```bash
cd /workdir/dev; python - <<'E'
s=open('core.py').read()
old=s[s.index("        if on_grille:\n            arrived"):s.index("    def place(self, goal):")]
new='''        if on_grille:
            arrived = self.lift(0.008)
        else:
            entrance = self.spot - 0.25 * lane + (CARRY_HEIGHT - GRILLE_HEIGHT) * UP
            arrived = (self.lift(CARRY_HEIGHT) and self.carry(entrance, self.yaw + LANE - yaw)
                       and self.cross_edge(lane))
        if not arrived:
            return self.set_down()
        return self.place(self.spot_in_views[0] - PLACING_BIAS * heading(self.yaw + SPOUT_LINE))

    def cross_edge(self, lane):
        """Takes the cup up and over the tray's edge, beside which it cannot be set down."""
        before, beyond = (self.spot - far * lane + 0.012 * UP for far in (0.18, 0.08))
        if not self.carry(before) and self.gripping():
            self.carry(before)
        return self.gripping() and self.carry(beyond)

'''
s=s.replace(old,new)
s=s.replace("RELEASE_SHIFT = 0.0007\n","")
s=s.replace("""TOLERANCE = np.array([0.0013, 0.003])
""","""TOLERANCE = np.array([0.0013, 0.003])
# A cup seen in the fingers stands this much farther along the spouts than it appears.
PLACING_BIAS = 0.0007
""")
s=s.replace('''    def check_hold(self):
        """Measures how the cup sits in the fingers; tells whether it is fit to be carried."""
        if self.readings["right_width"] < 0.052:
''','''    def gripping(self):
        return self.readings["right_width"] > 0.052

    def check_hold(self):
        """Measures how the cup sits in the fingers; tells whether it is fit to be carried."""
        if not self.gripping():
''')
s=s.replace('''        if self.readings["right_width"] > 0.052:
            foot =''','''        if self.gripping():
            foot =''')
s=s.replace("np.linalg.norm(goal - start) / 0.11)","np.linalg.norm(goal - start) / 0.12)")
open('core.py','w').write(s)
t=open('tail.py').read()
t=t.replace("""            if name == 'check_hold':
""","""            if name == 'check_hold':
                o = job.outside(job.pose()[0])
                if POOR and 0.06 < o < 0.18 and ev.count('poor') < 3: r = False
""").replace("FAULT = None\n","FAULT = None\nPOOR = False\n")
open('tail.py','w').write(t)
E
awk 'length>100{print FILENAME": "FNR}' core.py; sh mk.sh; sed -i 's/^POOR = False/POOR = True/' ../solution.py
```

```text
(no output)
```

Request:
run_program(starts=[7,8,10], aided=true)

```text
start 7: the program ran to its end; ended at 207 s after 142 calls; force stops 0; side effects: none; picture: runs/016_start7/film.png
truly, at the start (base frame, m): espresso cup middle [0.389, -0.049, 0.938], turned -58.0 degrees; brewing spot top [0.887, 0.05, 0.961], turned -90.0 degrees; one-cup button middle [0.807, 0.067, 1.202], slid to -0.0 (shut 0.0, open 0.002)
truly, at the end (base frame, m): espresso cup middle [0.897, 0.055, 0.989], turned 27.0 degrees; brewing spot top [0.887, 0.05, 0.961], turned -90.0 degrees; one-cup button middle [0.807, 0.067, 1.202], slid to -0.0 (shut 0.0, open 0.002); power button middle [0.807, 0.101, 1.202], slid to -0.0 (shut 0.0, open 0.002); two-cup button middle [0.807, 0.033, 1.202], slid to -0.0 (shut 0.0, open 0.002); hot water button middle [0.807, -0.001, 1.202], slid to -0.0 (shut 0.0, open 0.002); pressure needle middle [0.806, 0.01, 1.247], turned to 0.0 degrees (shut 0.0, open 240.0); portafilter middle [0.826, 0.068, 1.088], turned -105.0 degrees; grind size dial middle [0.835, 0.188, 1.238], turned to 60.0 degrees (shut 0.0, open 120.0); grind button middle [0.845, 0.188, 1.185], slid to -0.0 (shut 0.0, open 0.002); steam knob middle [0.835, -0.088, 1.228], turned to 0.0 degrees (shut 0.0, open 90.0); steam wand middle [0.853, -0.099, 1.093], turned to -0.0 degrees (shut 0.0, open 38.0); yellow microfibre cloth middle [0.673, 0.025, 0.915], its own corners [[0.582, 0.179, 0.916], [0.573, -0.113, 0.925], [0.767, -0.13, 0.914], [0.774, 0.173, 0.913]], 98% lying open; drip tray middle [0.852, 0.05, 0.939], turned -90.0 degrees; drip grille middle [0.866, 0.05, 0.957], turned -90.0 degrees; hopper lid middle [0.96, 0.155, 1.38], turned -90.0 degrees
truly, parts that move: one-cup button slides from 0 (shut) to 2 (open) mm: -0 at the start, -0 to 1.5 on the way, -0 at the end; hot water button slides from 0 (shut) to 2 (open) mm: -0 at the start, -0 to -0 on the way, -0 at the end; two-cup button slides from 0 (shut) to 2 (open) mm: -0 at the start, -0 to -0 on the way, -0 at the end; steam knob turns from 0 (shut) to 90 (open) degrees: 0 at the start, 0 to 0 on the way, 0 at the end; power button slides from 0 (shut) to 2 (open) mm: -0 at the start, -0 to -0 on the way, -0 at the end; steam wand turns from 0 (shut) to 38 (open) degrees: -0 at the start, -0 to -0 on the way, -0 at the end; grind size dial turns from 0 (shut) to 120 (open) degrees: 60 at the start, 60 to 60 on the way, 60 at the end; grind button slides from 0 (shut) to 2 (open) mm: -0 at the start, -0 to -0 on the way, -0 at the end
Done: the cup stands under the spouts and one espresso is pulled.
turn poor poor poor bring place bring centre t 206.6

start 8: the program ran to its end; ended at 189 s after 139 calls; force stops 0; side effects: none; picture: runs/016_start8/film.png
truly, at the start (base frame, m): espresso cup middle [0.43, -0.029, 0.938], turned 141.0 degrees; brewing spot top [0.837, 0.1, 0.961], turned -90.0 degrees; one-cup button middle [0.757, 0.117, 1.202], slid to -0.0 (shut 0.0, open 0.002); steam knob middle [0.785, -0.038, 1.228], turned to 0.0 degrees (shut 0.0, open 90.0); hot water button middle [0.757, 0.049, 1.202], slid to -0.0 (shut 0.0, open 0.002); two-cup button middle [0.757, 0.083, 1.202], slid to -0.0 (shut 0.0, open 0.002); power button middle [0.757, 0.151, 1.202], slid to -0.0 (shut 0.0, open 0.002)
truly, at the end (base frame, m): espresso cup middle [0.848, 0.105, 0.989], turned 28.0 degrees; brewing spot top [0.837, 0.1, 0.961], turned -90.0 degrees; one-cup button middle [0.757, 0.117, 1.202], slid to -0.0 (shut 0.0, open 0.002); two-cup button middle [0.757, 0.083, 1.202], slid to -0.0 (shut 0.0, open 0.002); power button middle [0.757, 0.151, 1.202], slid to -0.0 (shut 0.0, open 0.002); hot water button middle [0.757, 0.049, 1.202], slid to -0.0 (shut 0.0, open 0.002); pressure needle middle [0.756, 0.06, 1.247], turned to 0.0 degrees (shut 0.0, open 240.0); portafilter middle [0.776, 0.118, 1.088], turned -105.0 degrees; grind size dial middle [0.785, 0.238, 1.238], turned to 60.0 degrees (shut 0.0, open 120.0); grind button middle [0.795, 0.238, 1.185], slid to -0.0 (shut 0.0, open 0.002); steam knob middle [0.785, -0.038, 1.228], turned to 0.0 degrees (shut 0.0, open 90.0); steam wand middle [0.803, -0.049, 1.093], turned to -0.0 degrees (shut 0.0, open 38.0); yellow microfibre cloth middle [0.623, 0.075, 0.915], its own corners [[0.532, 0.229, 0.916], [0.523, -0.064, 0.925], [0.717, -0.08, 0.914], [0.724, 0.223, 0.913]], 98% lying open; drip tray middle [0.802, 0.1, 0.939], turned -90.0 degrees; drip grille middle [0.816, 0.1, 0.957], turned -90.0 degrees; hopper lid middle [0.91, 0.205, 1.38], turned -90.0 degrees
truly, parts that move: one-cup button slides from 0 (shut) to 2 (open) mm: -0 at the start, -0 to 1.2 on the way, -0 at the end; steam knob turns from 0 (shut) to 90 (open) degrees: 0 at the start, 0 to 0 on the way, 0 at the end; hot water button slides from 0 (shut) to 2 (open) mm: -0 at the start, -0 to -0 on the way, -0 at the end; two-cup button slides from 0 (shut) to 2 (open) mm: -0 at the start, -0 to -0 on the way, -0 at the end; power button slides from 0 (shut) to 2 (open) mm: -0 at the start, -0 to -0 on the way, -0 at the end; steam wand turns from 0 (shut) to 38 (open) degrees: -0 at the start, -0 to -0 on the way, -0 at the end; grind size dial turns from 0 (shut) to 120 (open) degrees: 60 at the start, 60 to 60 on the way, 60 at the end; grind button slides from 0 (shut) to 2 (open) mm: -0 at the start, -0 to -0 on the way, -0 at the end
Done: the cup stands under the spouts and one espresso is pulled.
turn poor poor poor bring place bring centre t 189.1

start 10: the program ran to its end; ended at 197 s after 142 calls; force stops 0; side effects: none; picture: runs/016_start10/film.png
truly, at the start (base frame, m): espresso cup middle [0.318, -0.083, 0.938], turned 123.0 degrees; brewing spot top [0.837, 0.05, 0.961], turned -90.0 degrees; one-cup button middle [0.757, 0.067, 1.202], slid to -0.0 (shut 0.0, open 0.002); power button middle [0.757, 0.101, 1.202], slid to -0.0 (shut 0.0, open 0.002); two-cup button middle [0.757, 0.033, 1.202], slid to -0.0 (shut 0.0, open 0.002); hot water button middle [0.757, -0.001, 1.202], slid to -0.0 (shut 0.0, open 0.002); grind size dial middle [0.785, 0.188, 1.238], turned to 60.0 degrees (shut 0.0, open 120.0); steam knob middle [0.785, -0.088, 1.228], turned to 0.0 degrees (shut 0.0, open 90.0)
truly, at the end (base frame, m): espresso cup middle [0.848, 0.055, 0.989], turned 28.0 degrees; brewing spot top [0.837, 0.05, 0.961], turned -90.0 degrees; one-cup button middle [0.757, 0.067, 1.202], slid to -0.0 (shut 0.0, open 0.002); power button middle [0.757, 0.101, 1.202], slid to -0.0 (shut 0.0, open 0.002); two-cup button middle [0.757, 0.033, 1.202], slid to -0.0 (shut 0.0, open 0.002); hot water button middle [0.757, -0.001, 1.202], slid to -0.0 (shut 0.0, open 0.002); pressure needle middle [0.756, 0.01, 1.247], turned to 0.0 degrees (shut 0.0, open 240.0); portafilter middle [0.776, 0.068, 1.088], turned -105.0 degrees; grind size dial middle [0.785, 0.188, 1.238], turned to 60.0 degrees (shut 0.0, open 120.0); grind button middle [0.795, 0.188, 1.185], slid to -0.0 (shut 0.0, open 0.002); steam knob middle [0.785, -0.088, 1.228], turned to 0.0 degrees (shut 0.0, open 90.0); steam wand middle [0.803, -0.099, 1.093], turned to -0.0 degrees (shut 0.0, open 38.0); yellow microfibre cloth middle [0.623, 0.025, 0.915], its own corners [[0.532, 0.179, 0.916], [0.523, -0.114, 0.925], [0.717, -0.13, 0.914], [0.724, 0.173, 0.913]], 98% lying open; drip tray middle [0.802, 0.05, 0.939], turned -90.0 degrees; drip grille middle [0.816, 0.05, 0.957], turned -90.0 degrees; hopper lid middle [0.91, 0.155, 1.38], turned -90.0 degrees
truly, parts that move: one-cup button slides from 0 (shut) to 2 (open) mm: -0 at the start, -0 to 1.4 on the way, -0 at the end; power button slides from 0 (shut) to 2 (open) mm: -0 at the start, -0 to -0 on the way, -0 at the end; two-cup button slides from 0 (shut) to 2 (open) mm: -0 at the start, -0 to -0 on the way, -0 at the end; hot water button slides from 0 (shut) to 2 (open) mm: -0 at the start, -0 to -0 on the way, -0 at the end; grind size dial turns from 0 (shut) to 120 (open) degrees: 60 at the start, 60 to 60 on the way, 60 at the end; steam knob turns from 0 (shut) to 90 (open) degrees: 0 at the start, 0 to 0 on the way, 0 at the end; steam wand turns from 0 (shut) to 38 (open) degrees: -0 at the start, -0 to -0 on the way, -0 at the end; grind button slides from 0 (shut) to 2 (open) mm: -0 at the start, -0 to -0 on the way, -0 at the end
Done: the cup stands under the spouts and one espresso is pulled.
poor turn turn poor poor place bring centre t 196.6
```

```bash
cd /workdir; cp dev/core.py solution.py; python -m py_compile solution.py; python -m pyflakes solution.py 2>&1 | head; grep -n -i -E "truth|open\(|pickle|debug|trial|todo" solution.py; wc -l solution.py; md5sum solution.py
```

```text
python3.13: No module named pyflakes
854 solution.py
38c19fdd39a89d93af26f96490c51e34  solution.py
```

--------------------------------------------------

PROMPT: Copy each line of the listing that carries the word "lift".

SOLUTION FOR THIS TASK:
            arrived = self.lift(0.008)
            arrived = (self.lift(CARRY_HEIGHT) and self.carry(entrance, self.yaw + LANE - yaw)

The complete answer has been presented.